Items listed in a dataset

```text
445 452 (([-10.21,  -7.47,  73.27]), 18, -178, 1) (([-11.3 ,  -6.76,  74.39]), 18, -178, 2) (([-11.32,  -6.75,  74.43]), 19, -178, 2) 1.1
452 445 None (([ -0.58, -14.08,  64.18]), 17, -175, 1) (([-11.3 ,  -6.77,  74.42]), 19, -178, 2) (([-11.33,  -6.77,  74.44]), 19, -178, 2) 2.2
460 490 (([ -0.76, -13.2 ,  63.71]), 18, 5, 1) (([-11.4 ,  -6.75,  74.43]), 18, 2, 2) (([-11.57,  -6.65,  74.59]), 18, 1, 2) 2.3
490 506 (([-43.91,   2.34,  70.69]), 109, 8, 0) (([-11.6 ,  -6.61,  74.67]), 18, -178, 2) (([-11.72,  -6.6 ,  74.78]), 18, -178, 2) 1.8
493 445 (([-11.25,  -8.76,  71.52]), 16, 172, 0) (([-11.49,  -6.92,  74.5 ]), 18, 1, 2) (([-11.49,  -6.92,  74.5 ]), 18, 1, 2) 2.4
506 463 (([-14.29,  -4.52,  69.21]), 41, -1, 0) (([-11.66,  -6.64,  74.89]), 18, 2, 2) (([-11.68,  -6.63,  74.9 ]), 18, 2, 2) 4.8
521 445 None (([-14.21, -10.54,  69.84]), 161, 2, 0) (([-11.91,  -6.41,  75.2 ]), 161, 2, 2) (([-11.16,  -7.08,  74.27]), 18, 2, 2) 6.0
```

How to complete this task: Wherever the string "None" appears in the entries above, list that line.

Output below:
452 445 None (([ -0.58, -14.08,  64.18]), 17, -175, 1) (([-11.3 ,  -6.77,  74.42]), 19, -178, 2) (([-11.33,  -6.77,  74.44]), 19, -178, 2) 2.2
521 445 None (([-14.21, -10.54,  69.84]), 161, 2, 0) (([-11.91,  -6.41,  75.2 ]), 161, 2, 2) (([-11.16,  -7.08,  74.27]), 18, 2, 2) 6.0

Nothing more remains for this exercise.